CVS, Walgreens, and Amazon are ramping up their focus on in-home medical services and primary care, and it will cause significant disruptions for more traditional brick-and-mortar providers. Heather Landi reports on these developments in her article on Fierce Healthcare. With the rapid move to healthcare at home, companies are seizing opportunities to take a piece of the market. CVS rival Walgreens made a $330 million majority-stake investment in post-acute and home care company CareCentrix. Best Buy shelled out $400 million for remote patient monitoring company Current Health. Amazon plans to buy primary care company One Medical for $3.9 billion. Walmart is expanding into medical services by opening about 20 in-person clinic locations across Georgia, Arkansas, Illinois, and now Florida, with locations attached to its supercenter stores.

“This is yet another warning to health systems that if they do not own the front door—someone else will. So health systems will either need to build up their virtual team and partners to expand their own front doors, or hope they can eek out some partnerships with those who do.”

Lyle Berkowitz, M.D., CEO, KeyCare

Why it’s important – As the industry shifts to the home as a site of care, legacy patient-provider relationships and businesses will face disruption. Health systems would do well to consider how they are positioned to deliver care at home as an integrated part of their care models. This may include evaluating legacy home health assets and programs while also rapidly evaluating the business case for launching a hospital at-home program as part of their broader strategic and operational plan.


New Israeli AI tech can detect cancerous biomarkers in real time

Artificial intelligence (AI) models developed by Sheba Medical Center and the Imagene precision-oncology-diagnosis company in Tel Aviv have been used to detect cancerous biomarkers in real-time from a biopsy image alone. The Jerusalem Post’s Judy Siegel-Itzkovich profiles the research. The researchers have just published their findings in the Modern Pathology journal. It appears under the title “Direct identification of ALK and ROS1 fusions in non-small cell lung cancer from hematoxylin and eosin-stained slides using deep learning algorithms.” The study compared the performance of ALK and ROS1 conventional testing methods to that of Imagene’s AI solutions. Immunohistochemistry (IHC), Fluorescence in situ hybridization (FISH), and NGS were used as gold standard methods for the analysis. Validation of the ALK/ROS1 classifier on a cohort of lung cancer cases at the pathology department at Sheba Medical Center displayed sensitivities of 100% for both genes and specificity of 100% and 98.6% for ALK and ROS1, respectively.
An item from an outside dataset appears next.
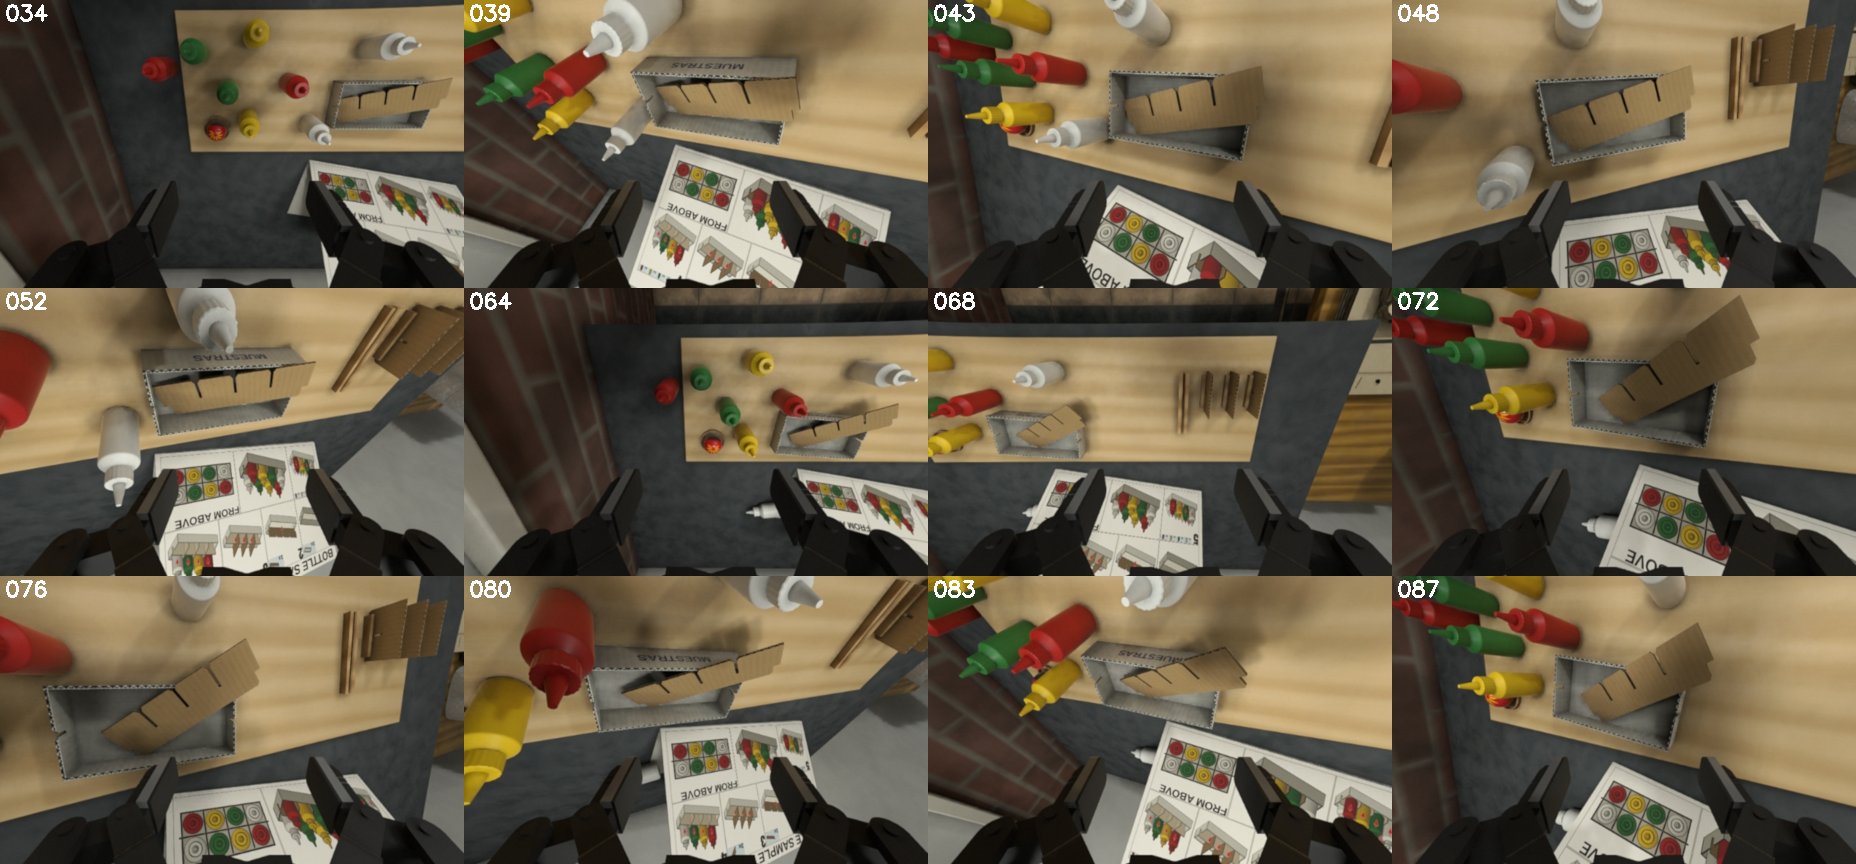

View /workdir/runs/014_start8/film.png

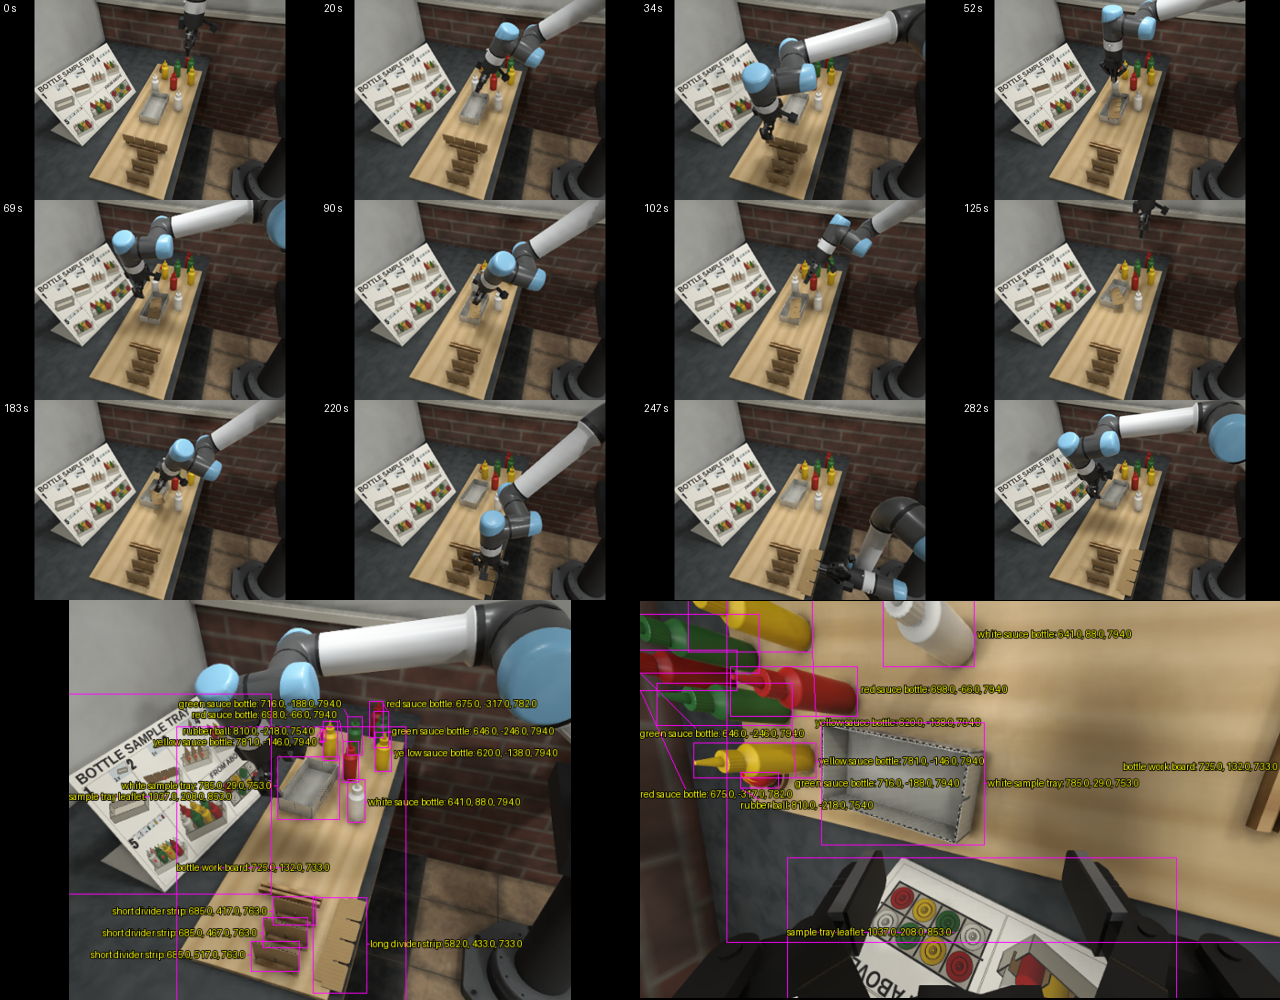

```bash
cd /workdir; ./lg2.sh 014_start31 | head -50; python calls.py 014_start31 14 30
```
These results present unprecedented accuracy levels that are comparable with the gold-standard techniques.

Why it’s important – Identifying gene alterations is vital for improving patient care and guiding targeted therapeutic decisions. Lung cancer, resulting primarily from smoking, is the most common cancer and accounts for some 1.76 million deaths per year worldwide. Non-small cell lung cancer (NSCLC) comprises 85% of all lung cancers and is typically diagnosed at advanced stages.